Very cynical outlook. The author struck me as frustrated by not attaining the attention he desired from certain women whose independence both irritated and intrigued him. Somewhat unpleasant to read yet somehow still interesting.
Un bon vocabulaire mais le format n'est pas bon. De belles phrases : "je ne tue pas le temps, je le blesse." "me laisser seule et me tenir compagnie, disait-elle, sont les deux plus mauvais services qu'on puisse me rendre".

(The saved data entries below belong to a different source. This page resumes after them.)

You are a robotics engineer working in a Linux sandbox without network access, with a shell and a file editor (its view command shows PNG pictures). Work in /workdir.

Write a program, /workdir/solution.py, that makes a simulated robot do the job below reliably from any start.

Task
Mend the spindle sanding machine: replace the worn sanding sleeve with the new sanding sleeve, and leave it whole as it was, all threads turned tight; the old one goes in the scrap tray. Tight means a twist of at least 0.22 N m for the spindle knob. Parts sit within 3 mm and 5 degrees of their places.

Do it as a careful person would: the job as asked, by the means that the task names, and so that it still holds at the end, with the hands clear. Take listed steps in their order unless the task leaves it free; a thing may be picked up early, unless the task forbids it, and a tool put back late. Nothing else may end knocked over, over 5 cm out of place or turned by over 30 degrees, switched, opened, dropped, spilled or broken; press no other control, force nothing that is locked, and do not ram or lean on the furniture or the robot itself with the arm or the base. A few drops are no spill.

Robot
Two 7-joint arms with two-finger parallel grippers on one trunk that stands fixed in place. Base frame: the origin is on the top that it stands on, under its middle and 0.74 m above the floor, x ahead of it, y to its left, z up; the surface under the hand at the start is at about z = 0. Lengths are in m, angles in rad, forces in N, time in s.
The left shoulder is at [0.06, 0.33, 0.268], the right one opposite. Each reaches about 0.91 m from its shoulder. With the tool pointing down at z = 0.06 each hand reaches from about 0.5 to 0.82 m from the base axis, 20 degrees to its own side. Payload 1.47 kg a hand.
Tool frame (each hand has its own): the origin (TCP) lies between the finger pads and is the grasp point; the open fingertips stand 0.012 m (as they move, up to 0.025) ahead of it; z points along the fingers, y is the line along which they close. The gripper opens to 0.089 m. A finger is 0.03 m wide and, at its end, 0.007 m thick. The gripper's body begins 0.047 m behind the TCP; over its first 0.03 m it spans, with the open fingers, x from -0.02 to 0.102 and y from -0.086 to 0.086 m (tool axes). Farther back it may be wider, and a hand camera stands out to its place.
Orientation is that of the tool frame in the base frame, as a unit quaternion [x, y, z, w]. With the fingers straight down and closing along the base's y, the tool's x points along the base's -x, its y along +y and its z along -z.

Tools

A curious book. Sketches of the lives of three imagined young French women, living in London in the early 20th Century, as described by a young French man. These seem to be not quite possible people and, while this is probably always true if all fiction, one might be struck with the impression that the stories tell us more about the author than the characters. These are affectionate portraits affecting to be cynical. They are small flights of fancy, but with the detachment necessarily imposed by the fact that these women are always observed. We know nothing of their inner life. It is a great honesty in a way. The author does not claim to know more than he knows. He may put the words in their mouths, but he does not put the thoughts in their heads, and may even be unaware of them. I like this book. It evokes another time, and one it is interesting to visit. A good read.
After the first part i wanted to give it 2 stars. After the 2nd 3. After the last I'm giving it 4. Each short story presents a woman through the narrator's eyes (a man). They are all 3 full of quirks, damaged by life, we could even say mentally insane. Aurore and her very special ways is my favourite because her story is full of magic and poetry.